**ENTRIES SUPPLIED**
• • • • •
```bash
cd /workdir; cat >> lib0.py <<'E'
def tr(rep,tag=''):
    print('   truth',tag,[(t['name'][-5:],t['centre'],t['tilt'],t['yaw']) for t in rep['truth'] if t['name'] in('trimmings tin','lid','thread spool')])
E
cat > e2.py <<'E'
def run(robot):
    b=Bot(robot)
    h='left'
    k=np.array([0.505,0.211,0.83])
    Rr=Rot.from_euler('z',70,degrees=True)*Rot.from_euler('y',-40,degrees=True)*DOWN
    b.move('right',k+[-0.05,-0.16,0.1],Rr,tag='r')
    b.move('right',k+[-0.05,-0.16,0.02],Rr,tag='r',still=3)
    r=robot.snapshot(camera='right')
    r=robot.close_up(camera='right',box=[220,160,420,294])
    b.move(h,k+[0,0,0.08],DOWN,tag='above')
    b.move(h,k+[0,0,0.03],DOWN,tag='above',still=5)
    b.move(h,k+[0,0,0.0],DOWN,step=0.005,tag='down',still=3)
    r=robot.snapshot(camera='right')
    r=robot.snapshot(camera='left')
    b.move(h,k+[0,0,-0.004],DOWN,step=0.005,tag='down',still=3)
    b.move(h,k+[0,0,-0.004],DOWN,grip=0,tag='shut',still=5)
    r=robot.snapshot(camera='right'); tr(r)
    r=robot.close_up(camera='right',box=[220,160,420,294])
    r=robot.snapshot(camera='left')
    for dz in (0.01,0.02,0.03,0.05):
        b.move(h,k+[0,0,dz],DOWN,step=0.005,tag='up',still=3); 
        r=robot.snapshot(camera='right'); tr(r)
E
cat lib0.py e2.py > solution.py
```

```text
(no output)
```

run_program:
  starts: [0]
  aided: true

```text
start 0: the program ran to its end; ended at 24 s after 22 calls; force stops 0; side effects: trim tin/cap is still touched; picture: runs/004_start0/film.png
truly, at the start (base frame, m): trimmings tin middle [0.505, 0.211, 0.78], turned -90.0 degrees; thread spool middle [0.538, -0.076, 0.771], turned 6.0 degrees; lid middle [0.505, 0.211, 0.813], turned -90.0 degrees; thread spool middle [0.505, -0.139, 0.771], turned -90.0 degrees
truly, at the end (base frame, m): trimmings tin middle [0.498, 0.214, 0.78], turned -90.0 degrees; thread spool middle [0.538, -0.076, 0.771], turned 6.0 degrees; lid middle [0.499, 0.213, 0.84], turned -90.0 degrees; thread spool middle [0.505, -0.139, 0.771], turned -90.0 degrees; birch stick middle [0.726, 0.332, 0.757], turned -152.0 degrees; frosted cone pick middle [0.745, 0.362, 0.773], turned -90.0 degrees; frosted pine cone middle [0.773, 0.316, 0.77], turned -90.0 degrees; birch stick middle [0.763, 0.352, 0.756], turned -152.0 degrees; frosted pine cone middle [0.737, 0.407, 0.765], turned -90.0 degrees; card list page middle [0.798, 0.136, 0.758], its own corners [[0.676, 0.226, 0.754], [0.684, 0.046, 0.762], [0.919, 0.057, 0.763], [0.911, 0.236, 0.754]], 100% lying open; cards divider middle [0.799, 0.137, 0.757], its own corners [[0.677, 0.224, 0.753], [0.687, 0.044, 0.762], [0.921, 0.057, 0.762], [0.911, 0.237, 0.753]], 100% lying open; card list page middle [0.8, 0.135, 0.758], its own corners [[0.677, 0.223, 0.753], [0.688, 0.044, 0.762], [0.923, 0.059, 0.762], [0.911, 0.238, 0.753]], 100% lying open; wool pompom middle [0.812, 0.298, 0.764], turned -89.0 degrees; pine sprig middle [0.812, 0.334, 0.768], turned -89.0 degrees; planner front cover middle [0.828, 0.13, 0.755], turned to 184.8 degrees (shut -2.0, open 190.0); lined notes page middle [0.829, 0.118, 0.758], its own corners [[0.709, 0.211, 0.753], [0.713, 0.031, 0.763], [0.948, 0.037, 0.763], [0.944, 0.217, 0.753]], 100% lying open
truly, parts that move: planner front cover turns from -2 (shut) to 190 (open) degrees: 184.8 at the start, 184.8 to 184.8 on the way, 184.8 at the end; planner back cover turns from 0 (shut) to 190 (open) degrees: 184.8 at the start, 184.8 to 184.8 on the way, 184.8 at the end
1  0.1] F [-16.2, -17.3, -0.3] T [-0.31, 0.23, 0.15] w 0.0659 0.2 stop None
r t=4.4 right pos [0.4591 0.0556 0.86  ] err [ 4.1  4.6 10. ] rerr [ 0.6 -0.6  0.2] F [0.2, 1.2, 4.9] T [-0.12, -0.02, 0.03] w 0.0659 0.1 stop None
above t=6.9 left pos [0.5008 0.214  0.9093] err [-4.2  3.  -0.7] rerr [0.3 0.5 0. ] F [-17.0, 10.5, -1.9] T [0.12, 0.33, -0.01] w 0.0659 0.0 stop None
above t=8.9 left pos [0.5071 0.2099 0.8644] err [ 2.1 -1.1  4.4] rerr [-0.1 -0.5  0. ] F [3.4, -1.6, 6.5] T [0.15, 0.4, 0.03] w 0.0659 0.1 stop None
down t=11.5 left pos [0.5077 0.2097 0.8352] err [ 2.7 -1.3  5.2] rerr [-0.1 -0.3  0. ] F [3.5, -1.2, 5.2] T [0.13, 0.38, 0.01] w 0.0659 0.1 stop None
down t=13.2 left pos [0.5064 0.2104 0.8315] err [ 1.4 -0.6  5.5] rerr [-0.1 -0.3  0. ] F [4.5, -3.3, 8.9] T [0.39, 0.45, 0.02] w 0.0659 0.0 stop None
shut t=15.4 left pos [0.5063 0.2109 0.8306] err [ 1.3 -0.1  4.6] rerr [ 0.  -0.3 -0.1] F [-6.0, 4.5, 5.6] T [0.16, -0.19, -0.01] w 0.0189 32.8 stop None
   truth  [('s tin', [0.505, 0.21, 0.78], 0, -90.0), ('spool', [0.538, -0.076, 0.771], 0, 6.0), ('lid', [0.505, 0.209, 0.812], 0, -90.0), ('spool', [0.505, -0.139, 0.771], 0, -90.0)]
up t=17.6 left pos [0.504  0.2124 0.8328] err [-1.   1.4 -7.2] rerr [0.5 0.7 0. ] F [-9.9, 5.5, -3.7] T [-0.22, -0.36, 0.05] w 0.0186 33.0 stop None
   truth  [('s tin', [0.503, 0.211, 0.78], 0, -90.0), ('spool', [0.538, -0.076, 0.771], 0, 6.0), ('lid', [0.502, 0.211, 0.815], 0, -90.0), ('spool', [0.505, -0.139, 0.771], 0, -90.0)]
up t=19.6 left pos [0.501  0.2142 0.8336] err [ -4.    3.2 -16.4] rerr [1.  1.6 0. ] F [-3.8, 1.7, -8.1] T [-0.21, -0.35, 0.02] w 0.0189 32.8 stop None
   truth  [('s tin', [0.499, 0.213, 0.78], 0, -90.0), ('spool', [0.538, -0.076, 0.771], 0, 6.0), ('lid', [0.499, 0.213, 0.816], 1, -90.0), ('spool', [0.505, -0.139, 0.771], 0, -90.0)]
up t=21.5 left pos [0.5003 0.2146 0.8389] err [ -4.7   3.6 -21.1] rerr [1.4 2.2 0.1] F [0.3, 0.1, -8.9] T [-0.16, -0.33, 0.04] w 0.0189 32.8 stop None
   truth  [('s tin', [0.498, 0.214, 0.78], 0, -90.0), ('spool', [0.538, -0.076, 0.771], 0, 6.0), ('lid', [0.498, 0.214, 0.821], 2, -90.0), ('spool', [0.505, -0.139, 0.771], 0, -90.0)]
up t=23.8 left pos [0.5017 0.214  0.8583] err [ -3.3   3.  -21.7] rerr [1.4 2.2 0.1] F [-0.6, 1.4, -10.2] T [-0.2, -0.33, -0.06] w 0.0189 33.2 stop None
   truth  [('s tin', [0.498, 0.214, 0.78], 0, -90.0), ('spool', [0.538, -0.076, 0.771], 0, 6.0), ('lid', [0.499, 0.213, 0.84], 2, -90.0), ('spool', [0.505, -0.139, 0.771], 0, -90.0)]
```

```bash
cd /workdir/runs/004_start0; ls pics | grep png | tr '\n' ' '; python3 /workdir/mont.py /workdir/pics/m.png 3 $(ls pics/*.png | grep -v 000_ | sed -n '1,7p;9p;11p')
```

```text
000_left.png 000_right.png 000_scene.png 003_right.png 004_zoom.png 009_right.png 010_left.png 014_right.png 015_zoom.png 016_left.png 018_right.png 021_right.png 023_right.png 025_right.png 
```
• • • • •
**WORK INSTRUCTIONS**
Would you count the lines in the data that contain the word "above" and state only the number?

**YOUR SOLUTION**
4